Summary: God knows where you are, He knows who you are and He knows what your need is and He is able to supply that need if you will respond to Him when He comes calling.

God cares enough about you to go off the beaten path in order to meet you and set up a meeting with you. cf the Samaritan Woman ...and He must needs go through Samaria.

Luke 19:2-9, "And, behold, there was a man named Zacchaeus, which was the chief among the publicans, and he was rich. And he sought to see Jesus who he was; and could not for the press, because he was little of stature. And he ran before, and climbed up into a sycamore tree to see him: for he was to pass that way. And when Jesus came to the place, he looked up, and saw him, and said unto him, Zacchaeus, make haste, and come down; for to day I must abide at thy house. And he made haste, and came down, and received him joyfully. And when they saw it, they all murmured, saying, That he was gone to be guest with a man that is a sinner. And Zacchaeus stood, and said unto the Lord; Behold, Lord, the half of my goods I give to the poor; and if I have taken any thing from any man by false accusation, I restore him fourfold. And Jesus said unto him, This day is salvation come to this house, forasmuch as he also is a son of Abraham."
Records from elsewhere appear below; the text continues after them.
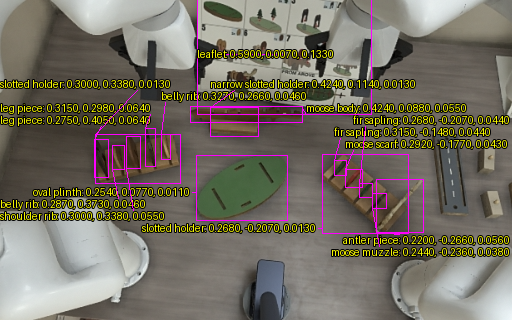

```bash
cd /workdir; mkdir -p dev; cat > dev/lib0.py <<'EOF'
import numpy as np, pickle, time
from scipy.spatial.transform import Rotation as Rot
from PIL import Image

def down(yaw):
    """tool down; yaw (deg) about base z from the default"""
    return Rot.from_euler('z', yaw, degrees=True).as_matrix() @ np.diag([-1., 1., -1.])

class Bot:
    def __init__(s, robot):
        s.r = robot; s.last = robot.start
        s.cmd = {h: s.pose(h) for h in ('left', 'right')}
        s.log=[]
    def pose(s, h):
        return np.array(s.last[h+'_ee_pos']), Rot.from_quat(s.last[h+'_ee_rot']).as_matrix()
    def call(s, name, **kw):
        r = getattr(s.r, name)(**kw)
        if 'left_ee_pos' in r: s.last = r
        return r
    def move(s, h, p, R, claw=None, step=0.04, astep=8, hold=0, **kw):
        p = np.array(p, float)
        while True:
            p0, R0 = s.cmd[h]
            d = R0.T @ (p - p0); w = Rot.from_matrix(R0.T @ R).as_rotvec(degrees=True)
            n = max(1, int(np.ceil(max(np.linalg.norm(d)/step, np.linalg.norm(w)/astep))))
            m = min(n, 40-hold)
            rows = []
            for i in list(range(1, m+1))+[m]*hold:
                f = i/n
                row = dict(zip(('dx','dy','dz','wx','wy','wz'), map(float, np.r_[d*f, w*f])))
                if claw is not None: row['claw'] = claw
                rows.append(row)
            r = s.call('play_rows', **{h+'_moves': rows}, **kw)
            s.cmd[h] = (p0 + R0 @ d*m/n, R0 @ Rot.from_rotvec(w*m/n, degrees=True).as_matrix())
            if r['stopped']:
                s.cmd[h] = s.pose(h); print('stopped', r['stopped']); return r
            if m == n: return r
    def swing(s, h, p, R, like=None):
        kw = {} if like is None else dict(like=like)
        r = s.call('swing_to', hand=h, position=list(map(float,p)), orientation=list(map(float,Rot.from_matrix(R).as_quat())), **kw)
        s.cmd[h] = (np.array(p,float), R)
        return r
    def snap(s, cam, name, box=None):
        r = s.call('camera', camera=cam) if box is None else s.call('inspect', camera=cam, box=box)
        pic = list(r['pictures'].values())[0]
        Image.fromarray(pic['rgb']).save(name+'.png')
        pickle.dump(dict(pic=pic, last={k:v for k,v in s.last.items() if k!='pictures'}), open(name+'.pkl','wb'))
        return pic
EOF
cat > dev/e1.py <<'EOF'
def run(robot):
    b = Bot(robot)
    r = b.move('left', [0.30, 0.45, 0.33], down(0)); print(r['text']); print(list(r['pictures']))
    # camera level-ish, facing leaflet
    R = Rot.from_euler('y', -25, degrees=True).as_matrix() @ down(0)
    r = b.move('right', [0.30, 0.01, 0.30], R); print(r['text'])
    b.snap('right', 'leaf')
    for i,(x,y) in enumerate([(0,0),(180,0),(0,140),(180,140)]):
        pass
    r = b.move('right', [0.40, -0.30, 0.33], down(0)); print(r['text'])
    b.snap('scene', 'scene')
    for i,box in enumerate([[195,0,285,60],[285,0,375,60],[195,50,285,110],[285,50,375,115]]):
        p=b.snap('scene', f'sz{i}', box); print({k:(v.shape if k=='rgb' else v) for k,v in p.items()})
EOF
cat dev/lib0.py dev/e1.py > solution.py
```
Zacchaeus was determined to see Jesus because he must have heard something about Him. Whatever he heard stirred his inner longing. There must have been something he heard about Jesus that related to his needs.


a. Chief among the publicans (tax collectors).

b. Rich.

c. Short in stature, not in brains.

d. Disliked by the people (evidenced by the murmurs when Jesus went with him).

This extract gives a singular glimpse into the character of someone like Zacchaeus:

“He was a leader of the publicans -"the chief among publicans."

For a more successful levying of taxes by the Romans, the institution of the publicans was introduced, which had existed in Rome since ancient times. But while in Rome and throughout Italy publicans were recruited from an esteemed warrior class, in Judea the Romans were forced to engage publicans from the moral outcasts, from among Jews that agreed to go over to work for them and force their brothers to pay tribute.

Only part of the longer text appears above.